Segunda-feira, 24 de Agosto de 2009

Pedra de canto

 

(Jardin de tuileries - Paris) 

 

 

Ainda terás alento e pedra de canto,

Mito de Pégaso, patada de sangue da mentira,

Para cantar em sílabas ásperas o canto,

De rima em -anto, o pranto,

O amor, o apego, o sossego, a rima interna

Das almas calmas, isto e aquilo, o canto

Do pranto em pedra aparelhada a corpo e escopro,

O estupro de outrora, a triste vida dela, o canto,

Buraco onde te metes, duplamente: com falo,

Falas, fá-la chorar e ganir, com falo o canto

No buraco de grilo onde anoiteces,

No buraco de falso eremita onde conheces

Teu nada, o dela, o buraco dela, o canto

De pedra, sim, canteiro por cantares e aparelhares

Com ela em rua e cama o falo fá-la cheia,

Canteiro porque o falo a julga flores, o canto

Áspero do canteiro de pedra e sémen que tu és

(No buraco do falo falaste),

Tu, falazão de amor, que a amas e conheces.

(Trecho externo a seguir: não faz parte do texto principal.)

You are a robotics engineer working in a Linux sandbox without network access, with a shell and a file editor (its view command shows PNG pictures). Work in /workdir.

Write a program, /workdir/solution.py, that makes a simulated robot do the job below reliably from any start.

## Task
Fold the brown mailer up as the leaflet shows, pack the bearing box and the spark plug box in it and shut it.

Amas a quem? Conheces quem? Pobre Hipocrene,

Apolo de pataco, Camões binocular, poeta de merda,

Embora isso em sangue dessa pobre alma em ferida:

A dela, a tua, cadela a tua pura e fiel no canto

De lama e amor como não há no charco em torno,

Maravilhoso canto só de soprares na ponta a um corno

E logo a sílaba e o inferno te obedecem

E as dores íntimas dela nas tuas falas se conhecem,

Sua íntima vergonha inconfessada desponta,

Passiflora penada, pequenina vulva triste

Em teu sémen sarada e já livre de afronta:

O canto em pedra e voz, psicóide e bem vibrado,

Límpido como vidro a altas horas lavado,

Como o galo de bronze pela dor acordado,

No amor e na morte alevantado,

Da trampa mentirosa resgatado,

Como Dante o lavrou em pedra de Florença

E deus to deu de amor põe ela no atoleiro?

Flor menina de orvalho em amor verdadeiro?

 

Ainda terás amor e pedra de canto,

Fé nela e sua dor de arrependida e enganada,

Ou, enfim, amor a fogo dado e perdão puro...

Eu quero lá saber! Amor de Deus no canto

De misericórdia e paz, mesmo para os violentos

Da violência violeta, a breve miosótis

Ao canto unida e em tuas lágrimas orvalhada?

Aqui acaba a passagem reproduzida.